What email best practice looks like in 2026

Email marketing remains one of the most effective ways to engage an audience, drive sales and customer retention. In 2026, we expect AI to have a significant impact on how customer inboxes are managed, and emails are prioritised for reading. We know that Gmail accounts will soon have more Gemini features rolled out, and over 50% off all TalkBox emails are Gmail accounts. These AI assistants and readers are likely to evolve and change, but the core principles of good email marketing have always been consistent.

In order to ensure that your email continues to meet your objectives, we have created this TalkBox Email Best Practice Guide.

1. Start with your objective
When you begin to design your communication, keep your core objective top of mind and easy for your audience to understand and act on.If your communication is just designed to inform e.g. letting customers know about a new menu item or an update to parking arrangements, still consider having a clear call to action. Things such as offering Feedback or following social media pages for updates are clear objectives that can help understand the effectiveness of your communication.
2. Get my attention with Subject Lines and Pre-Headers
well crafted Subject Line is critical to getting your readers’ attention, and in the world of AI-assisted inboxes, it’s likely to be even more important.

TalkBox also allows you to add a Pre-Header, which is an additional insight into the objective of the communication. Always make sure you add a Pre-Header to help get your email campaign prioritised:

3. Size is Important

Emails are designed to be short, sharp and to the point.  Sending lengthy communications and newsletters can mean the message and key call to action is lost.  If you want to send a client newsletter that has numerous sections and detailed content, this is better hosted in a blog or on a website and the email is used to summarise the content and get customers to click the link. 

If your email needs to be longer, consider adding an executive summary or highlights section to ensure your reader and the AI assistant don’t miss important information.
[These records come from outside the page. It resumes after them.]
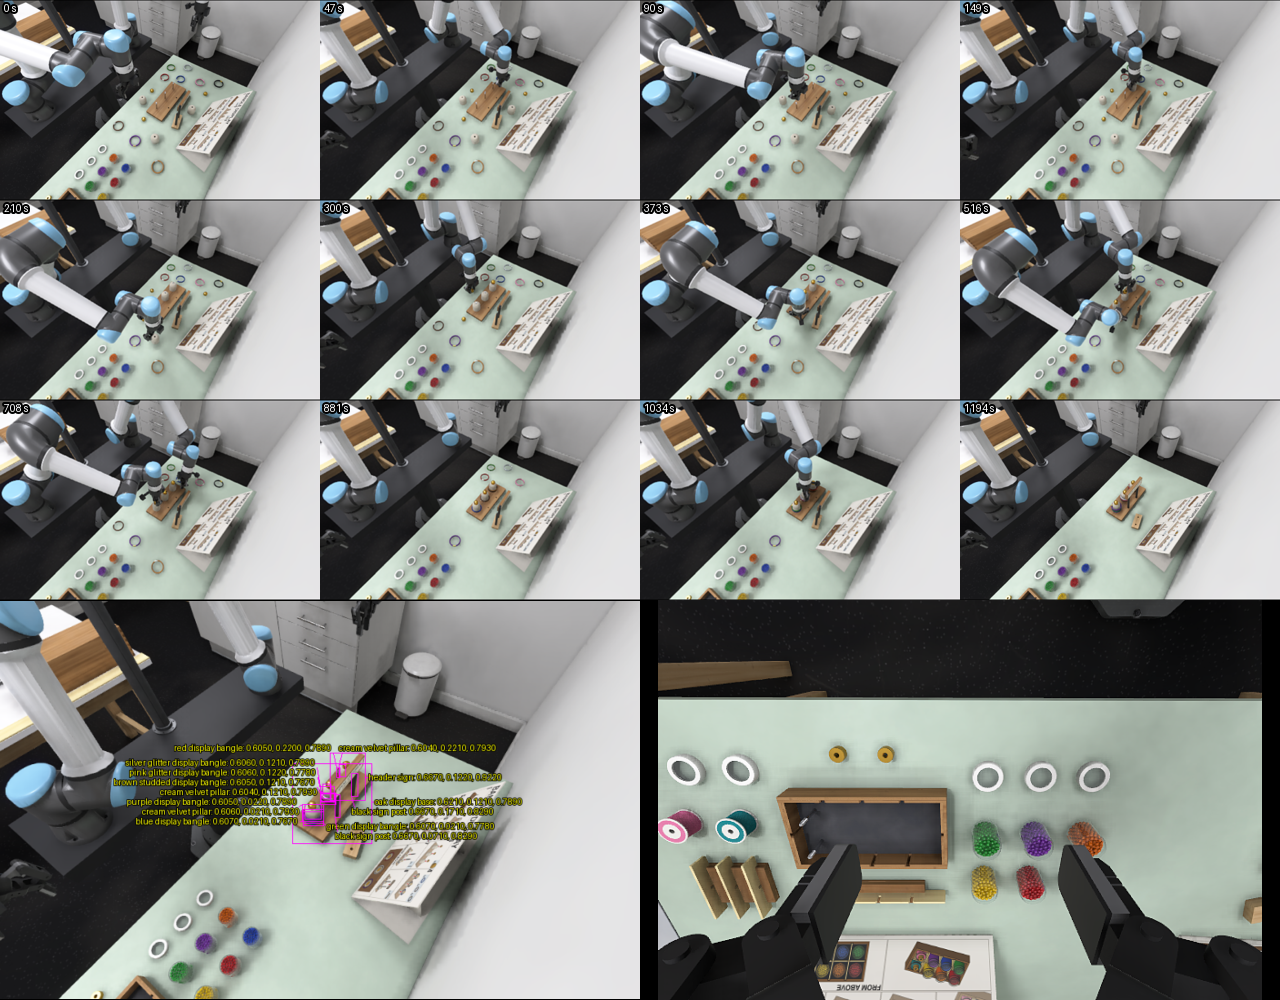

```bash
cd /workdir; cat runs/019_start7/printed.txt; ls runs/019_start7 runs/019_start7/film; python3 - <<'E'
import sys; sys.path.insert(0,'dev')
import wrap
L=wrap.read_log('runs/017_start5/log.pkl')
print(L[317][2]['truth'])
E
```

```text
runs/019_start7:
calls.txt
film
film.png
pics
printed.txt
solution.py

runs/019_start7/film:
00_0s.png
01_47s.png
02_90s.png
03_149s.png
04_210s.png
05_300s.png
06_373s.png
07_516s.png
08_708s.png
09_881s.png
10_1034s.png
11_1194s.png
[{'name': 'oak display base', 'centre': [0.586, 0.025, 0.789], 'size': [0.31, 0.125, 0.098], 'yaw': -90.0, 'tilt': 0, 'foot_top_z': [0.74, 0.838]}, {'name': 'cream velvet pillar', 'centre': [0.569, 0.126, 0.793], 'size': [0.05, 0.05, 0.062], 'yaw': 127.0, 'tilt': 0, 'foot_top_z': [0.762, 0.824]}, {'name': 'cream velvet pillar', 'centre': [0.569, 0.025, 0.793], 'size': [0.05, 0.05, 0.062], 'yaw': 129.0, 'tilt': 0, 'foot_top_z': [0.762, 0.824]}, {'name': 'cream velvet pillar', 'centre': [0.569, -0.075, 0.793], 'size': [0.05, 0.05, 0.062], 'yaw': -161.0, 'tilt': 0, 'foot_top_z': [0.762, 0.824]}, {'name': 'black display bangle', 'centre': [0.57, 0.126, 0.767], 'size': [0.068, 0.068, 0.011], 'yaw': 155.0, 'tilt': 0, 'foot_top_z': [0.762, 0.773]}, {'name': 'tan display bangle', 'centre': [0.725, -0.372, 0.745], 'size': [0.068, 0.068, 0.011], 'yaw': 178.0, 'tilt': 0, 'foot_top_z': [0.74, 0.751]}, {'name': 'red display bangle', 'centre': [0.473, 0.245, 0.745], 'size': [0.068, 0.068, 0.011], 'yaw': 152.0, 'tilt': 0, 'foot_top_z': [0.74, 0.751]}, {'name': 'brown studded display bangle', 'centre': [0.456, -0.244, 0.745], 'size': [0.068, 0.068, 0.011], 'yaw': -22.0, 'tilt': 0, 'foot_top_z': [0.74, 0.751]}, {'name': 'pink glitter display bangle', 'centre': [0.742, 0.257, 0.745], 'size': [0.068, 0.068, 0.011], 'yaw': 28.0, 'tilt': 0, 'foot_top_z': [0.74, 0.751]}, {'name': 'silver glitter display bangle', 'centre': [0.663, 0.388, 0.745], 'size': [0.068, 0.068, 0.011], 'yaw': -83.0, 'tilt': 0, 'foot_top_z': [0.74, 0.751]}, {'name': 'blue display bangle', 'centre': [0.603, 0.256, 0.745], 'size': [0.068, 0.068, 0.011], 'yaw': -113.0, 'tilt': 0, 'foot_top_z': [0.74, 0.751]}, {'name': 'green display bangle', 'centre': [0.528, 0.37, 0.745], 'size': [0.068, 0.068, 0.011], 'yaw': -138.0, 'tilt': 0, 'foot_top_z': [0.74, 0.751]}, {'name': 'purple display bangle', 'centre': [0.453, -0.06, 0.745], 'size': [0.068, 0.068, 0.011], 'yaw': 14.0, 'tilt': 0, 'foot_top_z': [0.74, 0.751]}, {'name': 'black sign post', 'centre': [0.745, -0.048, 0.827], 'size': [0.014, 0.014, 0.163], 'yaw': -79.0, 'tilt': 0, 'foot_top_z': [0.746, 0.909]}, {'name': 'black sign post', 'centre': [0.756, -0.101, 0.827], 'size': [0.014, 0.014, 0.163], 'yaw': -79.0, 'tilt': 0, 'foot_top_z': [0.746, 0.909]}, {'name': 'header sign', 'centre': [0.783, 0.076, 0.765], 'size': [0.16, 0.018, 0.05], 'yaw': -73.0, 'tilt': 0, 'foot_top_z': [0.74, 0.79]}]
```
4. Use Header Blocks and Text Formatting

Similar to H1 tags on your website, TalkBox has the functionality for you to mark text as a Header, Sub-Header or normal Text within a header or text block.  This is important to help AI Readers understand the key messages you are trying to convey.

5. Words REALLY matter

At this stage, most AI engines that are reviewing your email content will struggle to understand images.  In fact best practice for emails is that at least 60% of your email should be words rather than images.  

So if you use image-only or image-heavy emails, you will struggle to get your emails to hit the mark and get noticed.

6. Use TalkBox Tools to help AI understand your images

When you add an image to your canvas by dragging an image block you can also add a link or Alt text.

Readers often click images, so it’s always a good idea to add an appropriate link to the image. This can be a link to your website, a particular page on your site or even your reservation link.

Adding Alt Text to your image is actually best practice.  It helps customers who are vision impaired understand your image, can assist your audience if the image doesn’t load and is rarely added by spam email creators.

With AI, your Alt Text will become even more important, as this will help the AI bot to add more context and understanding to your email. 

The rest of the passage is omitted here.